Kundavai’s contributions were not just limited to Shiva temples but also to Jain and Buddhist temples as well – the most important being the Jain shrines of Darasuram (or Rajarajeswaram) and Tirumalai (near Tiruvannamalai). She gave away lands for building hospitals, and donated money for irrigation projects – like the Kundavai-pereri at Brahmadesam.
Rajaraja’s queens too enjoyed enormous autonomy. For example, we have evidence that Logamahadevi, one of Rajaraja’s queens, employed a high-ranking women officer titled ‘adigaracci’ only to manage her endowments. Chola royal women were highly educated, had economic independence and financial authority, sponsored arts and initiated welfare projects – all in their own (not in their husbands’) names. So, Kalki’s characterisation of women in Ponniyin Selvan was realistic!
Chola women probably had considerable influence in national policy matters too. This though is more difficult to prove without some extrapolation. One of the most enduring mysteries from that time is why Rajaraja Chola did not ascend the throne in 970 CE when his father died.
He had all the qualifications, plus the support of the nobles and masses. Instead, he declared that he supported his uncle Uttama’s candidature, and would work as his deputy. Uttama was sedate, pious and conservative. But Rajaraja was an expansionist ruler and a progressive-change agent. Why did he volunteer to work backstage?

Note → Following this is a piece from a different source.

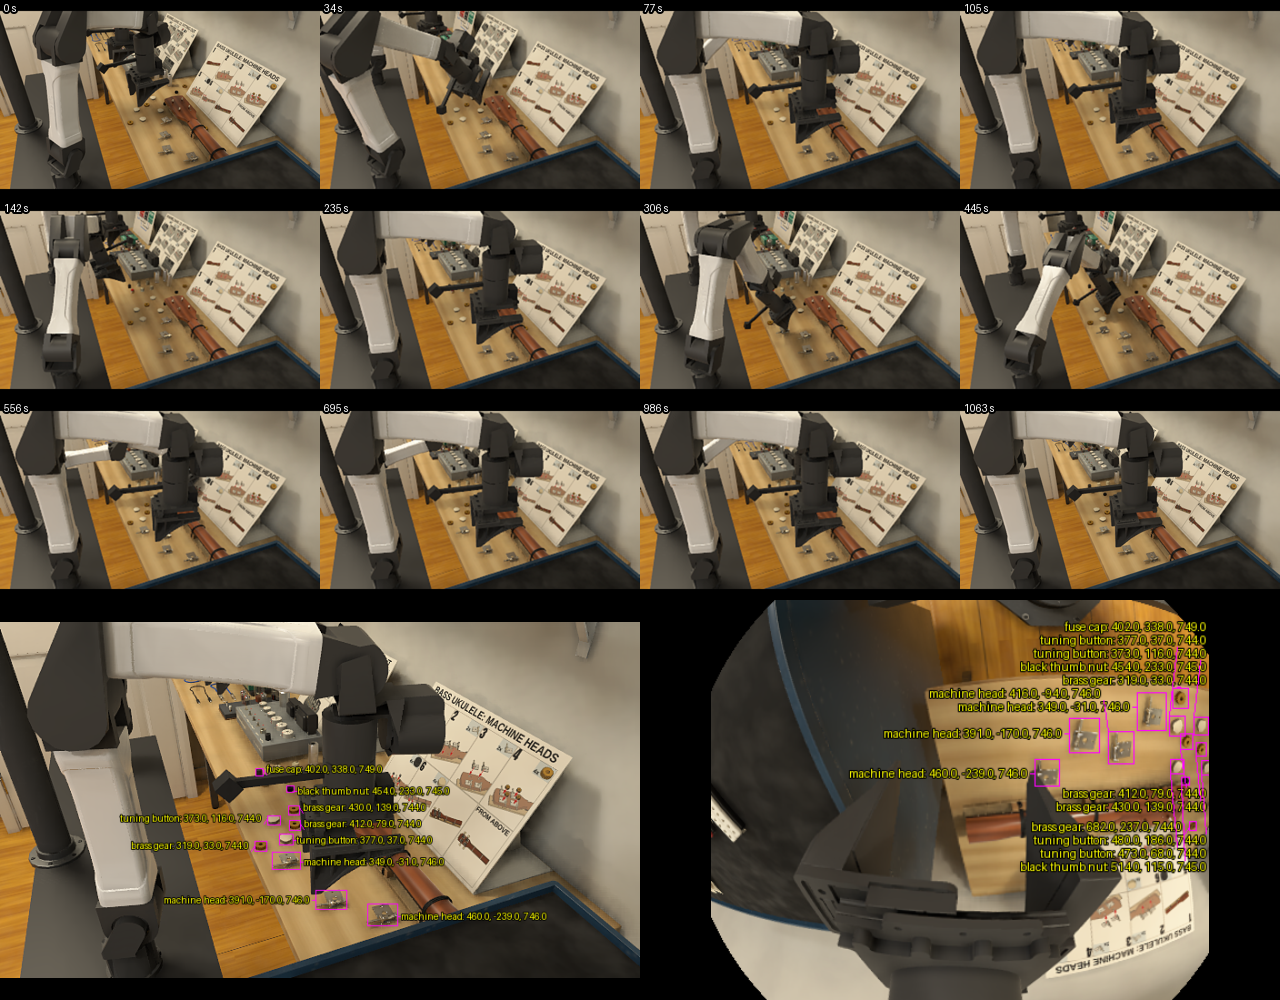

Some scholars believe it must have been the influence of Sembiyan Mahadevi and Kundavai. They had probably sensed that Uttama wanted the crown badly. As a late addition to the family, Uttama had missed the crown thrice. Rather than harbour simmering discontent, if he was given a shot at the throne he would actually warm the seat while young Rajaraja matured.
The two ladies could have hammered a deal in the last days of Sundara Chola whereby Uttama would succeed him, but he would hand over the reins to Rajaraja after that; and Uttama’s children would have no claim ever. And this is what exactly happened. Uttama ruled for 15 years, and died quietly (and conveniently). Rajaraja who was in the side-lines till then blossomed into a dynamic ruler. Uttama’s son, Madurantaka Gandaradityan, quietly faded from public life. The deal succeeded because of the high influence of Sembiyan and Kundavai within family circles. If this hypothesis is true, the Chola women basically engineered the greatest constitutional re-arrangement in Chola history!
PS: Sati was not a standard operating practice in Chola tradition, though some queens practised it. For instance, Queen Vanavan Mahadevi, Sundara Chola’s wife, practised sati in 970 CE. So did Queen Viramahadevi, when Rajendra Chola died in 1044 CE.